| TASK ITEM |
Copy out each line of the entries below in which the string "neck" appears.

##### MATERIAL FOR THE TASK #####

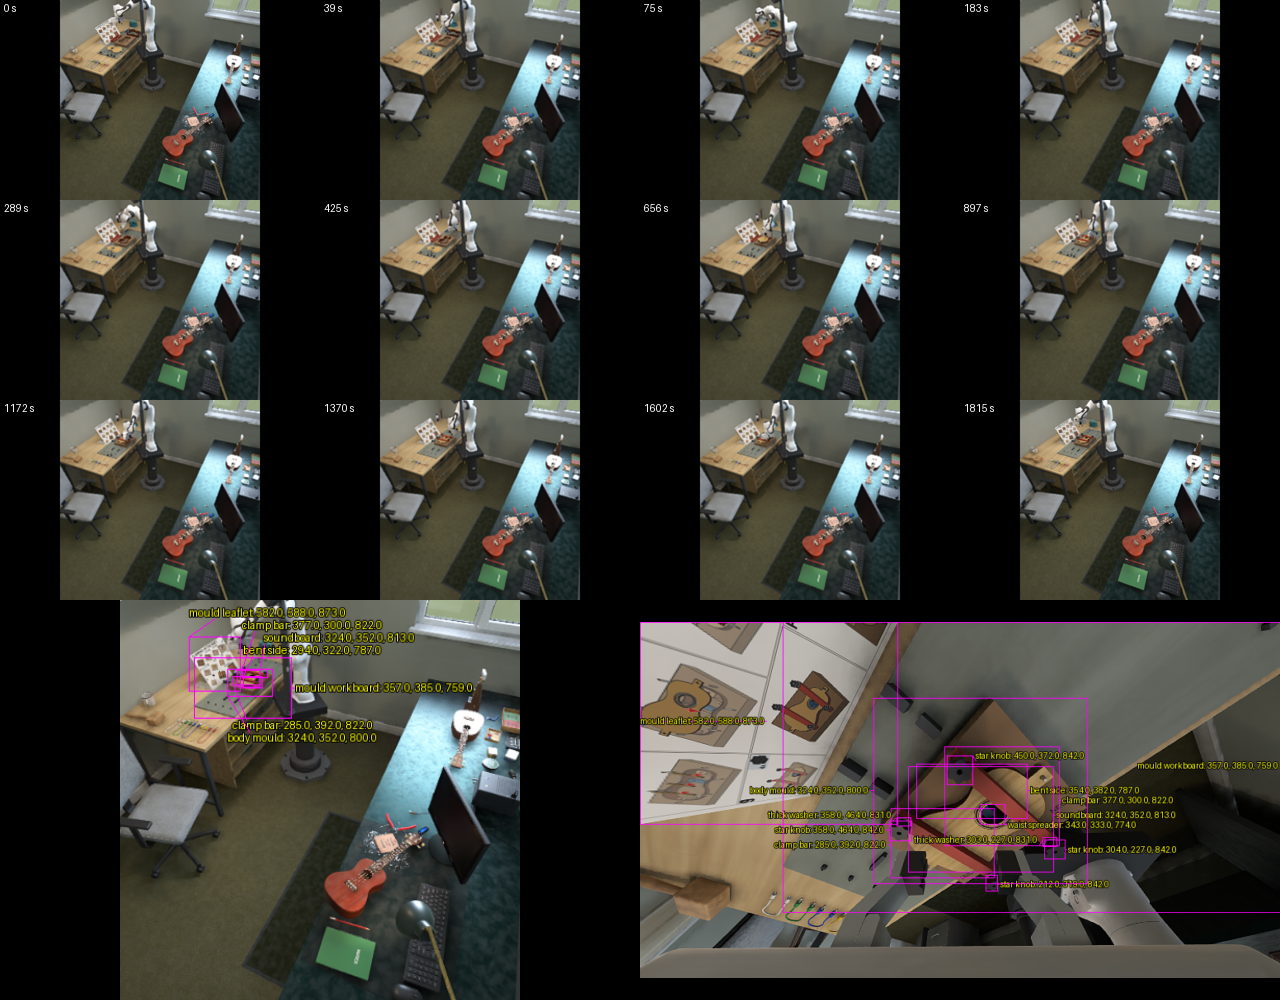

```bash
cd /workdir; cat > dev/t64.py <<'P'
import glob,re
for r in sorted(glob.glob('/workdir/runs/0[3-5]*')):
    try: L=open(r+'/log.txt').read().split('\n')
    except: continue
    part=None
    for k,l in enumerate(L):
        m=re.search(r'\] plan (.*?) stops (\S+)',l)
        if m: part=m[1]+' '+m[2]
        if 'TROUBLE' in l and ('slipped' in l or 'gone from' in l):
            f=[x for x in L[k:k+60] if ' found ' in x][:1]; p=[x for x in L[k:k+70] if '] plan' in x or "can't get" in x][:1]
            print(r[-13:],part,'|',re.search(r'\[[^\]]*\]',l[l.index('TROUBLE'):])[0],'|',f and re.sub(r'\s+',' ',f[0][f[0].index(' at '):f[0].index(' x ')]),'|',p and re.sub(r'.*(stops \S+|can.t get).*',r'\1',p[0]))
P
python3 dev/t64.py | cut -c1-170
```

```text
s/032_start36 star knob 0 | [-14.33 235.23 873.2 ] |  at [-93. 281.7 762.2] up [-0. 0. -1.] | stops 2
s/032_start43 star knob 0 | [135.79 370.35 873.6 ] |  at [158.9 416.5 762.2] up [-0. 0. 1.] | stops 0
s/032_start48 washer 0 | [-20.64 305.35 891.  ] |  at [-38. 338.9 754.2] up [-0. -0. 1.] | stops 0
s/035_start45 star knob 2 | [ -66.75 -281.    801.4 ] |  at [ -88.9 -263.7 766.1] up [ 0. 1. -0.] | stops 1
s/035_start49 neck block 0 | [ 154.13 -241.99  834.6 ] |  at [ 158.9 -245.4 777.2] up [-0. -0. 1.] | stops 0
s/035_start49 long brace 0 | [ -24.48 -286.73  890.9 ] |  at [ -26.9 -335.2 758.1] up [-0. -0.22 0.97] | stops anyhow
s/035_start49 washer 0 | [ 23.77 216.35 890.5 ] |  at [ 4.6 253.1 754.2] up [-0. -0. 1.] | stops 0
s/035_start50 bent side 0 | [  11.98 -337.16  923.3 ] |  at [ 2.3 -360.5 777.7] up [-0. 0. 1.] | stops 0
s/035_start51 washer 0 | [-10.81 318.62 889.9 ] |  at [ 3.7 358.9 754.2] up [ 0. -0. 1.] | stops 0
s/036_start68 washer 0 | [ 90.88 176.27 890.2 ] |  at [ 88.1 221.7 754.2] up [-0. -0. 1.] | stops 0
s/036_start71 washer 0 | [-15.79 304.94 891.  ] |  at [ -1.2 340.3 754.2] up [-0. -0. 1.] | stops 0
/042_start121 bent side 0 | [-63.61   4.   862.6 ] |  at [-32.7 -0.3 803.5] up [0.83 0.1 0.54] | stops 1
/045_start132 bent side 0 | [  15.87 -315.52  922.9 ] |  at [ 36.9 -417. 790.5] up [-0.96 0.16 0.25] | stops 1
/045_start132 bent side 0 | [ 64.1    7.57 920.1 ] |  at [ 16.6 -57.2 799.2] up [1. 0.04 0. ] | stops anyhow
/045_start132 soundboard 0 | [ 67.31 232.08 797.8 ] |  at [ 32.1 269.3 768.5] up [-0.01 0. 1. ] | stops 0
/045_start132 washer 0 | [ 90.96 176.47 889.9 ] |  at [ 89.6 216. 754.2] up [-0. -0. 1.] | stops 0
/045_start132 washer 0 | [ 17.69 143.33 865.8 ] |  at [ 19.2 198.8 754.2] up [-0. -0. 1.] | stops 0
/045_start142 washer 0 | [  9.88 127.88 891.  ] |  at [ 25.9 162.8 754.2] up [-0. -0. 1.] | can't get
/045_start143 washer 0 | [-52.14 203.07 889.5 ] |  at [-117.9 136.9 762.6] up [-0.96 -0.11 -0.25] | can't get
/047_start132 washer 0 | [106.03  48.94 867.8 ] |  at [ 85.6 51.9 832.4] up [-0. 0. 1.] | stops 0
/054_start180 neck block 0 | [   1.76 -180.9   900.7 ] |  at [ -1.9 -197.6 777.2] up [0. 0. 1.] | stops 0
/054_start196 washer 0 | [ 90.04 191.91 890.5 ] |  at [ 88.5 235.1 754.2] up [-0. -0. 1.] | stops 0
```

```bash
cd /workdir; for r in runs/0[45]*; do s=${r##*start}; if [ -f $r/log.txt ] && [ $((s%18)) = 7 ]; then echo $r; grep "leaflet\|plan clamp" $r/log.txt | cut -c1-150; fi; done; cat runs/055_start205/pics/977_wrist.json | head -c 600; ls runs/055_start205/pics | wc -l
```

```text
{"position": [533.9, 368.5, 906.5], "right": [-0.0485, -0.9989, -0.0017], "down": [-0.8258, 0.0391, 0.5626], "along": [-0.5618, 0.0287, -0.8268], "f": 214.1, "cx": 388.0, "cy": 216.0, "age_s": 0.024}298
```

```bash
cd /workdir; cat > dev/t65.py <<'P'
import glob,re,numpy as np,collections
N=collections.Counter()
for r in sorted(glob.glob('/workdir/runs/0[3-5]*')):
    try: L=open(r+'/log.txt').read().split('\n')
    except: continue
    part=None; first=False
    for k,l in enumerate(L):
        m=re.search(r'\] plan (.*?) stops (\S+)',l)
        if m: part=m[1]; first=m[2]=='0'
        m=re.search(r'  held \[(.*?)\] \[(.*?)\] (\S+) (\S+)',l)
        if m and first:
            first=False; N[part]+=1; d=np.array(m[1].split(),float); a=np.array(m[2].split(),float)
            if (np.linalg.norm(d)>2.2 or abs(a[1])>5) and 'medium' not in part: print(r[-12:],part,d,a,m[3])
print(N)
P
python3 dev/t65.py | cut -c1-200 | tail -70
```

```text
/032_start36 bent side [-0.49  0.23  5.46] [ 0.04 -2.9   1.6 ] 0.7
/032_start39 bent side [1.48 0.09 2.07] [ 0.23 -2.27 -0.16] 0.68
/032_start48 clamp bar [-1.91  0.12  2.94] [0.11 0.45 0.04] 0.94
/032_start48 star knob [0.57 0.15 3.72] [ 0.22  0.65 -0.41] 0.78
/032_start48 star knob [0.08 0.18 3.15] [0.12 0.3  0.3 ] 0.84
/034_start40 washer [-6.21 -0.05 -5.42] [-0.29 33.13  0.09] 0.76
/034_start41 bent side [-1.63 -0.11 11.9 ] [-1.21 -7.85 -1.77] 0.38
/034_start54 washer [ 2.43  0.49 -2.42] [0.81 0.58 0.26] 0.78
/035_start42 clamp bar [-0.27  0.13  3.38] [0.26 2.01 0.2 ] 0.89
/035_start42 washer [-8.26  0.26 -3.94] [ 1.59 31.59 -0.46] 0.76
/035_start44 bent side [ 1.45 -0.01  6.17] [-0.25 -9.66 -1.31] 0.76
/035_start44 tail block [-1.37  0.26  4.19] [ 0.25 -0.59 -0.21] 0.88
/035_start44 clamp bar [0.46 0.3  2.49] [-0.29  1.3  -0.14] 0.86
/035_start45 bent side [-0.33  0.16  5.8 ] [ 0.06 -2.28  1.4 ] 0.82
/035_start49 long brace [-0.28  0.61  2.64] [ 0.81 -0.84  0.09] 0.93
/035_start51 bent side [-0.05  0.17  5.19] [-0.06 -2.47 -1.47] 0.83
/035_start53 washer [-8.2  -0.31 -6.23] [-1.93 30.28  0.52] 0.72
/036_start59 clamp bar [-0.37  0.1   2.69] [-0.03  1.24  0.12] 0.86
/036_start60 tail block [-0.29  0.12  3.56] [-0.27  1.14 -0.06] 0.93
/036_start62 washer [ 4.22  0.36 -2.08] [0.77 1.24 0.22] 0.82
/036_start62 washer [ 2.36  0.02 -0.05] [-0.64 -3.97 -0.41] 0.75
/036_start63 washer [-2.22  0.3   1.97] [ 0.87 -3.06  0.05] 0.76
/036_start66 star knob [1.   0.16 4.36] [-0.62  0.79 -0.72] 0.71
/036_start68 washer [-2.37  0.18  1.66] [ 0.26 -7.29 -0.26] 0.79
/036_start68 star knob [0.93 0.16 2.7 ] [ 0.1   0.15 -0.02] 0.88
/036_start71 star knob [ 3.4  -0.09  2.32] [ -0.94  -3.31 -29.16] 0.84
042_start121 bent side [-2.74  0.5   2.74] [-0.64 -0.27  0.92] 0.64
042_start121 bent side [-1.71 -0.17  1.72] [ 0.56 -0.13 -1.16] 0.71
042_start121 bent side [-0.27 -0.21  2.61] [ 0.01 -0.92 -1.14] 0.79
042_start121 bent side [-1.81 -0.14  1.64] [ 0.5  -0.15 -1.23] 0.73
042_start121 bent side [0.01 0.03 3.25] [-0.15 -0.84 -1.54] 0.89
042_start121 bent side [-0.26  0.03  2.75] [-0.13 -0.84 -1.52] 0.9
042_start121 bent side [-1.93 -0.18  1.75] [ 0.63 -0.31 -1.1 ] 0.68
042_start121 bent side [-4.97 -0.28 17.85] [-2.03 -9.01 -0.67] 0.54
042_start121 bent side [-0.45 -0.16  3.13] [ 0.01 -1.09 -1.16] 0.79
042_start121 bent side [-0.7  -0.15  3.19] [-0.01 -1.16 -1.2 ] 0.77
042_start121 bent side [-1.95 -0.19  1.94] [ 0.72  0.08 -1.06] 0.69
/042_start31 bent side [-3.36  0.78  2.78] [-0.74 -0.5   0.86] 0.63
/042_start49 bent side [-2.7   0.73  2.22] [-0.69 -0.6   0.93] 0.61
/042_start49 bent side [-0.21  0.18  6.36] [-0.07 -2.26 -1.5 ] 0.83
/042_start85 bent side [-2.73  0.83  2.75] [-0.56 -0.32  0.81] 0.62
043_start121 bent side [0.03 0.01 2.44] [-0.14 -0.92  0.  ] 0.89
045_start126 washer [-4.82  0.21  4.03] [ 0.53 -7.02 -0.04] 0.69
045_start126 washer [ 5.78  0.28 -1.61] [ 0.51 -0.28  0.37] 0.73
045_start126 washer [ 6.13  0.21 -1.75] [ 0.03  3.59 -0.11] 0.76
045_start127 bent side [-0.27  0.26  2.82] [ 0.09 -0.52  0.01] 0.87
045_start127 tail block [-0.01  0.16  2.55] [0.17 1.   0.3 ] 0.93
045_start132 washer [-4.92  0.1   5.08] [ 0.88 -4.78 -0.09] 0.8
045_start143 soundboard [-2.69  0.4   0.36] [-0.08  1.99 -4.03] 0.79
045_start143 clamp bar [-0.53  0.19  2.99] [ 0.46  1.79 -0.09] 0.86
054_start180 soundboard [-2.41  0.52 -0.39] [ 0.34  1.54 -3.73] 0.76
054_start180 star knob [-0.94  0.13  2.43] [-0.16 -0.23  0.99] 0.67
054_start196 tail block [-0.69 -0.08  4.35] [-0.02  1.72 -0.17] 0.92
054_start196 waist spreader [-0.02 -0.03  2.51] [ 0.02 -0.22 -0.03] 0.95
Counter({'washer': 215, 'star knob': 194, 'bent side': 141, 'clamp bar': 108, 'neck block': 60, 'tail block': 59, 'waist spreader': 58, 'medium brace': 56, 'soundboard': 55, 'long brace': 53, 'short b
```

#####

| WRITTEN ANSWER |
s/035_start49 neck block 0 | [ 154.13 -241.99  834.6 ] |  at [ 158.9 -245.4 777.2] up [-0. -0. 1.] | stops 0
/054_start180 neck block 0 | [   1.76 -180.9   900.7 ] |  at [ -1.9 -197.6 777.2] up [0. 0. 1.] | stops 0
Counter({'washer': 215, 'star knob': 194, 'bent side': 141, 'clamp bar': 108, 'neck block': 60, 'tail block': 59, 'waist spreader': 58, 'medium brace': 56, 'soundboard': 55, 'long brace': 53, 'short b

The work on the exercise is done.